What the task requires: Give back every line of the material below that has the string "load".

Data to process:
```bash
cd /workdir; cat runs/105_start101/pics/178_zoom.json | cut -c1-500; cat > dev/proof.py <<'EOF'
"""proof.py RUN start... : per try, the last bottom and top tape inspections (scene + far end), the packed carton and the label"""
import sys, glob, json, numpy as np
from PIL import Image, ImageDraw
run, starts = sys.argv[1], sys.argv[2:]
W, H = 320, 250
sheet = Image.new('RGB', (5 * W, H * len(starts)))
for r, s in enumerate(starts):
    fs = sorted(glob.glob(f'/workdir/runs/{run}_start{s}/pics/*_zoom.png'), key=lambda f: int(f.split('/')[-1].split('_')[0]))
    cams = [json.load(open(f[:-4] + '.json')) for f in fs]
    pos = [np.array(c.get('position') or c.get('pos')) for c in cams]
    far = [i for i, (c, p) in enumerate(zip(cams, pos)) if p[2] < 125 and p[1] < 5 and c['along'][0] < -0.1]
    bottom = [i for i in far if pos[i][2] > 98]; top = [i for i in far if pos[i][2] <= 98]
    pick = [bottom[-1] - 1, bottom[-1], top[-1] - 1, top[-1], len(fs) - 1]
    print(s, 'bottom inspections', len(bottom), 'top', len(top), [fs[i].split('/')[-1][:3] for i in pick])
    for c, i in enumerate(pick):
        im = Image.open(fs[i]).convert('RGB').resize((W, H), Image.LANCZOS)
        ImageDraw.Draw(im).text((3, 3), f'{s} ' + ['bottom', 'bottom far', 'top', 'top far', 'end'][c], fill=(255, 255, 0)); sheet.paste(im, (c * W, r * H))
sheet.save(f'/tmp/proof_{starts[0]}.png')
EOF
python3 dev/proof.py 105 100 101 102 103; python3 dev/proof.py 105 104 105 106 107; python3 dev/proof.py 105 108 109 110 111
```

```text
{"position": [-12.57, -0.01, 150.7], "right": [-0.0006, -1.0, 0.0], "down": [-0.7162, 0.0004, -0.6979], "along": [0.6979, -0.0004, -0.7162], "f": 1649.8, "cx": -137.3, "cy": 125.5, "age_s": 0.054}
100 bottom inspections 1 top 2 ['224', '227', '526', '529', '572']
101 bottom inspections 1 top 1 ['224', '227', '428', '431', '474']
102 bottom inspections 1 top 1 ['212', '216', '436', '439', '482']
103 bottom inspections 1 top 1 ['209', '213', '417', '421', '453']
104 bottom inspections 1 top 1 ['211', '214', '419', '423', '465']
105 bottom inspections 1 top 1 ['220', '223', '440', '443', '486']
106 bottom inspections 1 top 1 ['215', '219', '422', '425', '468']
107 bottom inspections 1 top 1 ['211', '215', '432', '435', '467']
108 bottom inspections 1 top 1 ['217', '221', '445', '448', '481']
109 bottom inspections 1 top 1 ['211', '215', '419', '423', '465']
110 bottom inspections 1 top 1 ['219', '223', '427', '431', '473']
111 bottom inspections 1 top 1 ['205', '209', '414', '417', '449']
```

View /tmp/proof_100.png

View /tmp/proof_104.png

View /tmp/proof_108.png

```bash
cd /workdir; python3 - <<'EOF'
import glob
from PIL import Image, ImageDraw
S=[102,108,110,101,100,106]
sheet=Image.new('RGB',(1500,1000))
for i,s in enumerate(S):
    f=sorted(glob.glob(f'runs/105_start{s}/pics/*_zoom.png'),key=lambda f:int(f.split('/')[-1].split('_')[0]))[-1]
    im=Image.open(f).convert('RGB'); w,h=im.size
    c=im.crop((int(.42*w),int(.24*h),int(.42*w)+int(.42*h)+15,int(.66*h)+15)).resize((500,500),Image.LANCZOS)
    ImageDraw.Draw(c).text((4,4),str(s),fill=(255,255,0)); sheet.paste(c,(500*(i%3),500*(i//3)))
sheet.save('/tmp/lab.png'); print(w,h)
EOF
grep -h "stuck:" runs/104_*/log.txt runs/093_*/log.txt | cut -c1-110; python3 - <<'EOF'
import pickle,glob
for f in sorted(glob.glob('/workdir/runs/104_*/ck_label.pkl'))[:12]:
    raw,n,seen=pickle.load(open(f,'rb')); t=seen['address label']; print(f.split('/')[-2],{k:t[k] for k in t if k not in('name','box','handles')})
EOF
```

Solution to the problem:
    cams = [json.load(open(f[:-4] + '.json')) for f in fs]
    raw,n,seen=pickle.load(open(f,'rb')); t=seen['address label']; print(f.split('/')[-2],{k:t[k] for k in t if k not in('name','box','handles')})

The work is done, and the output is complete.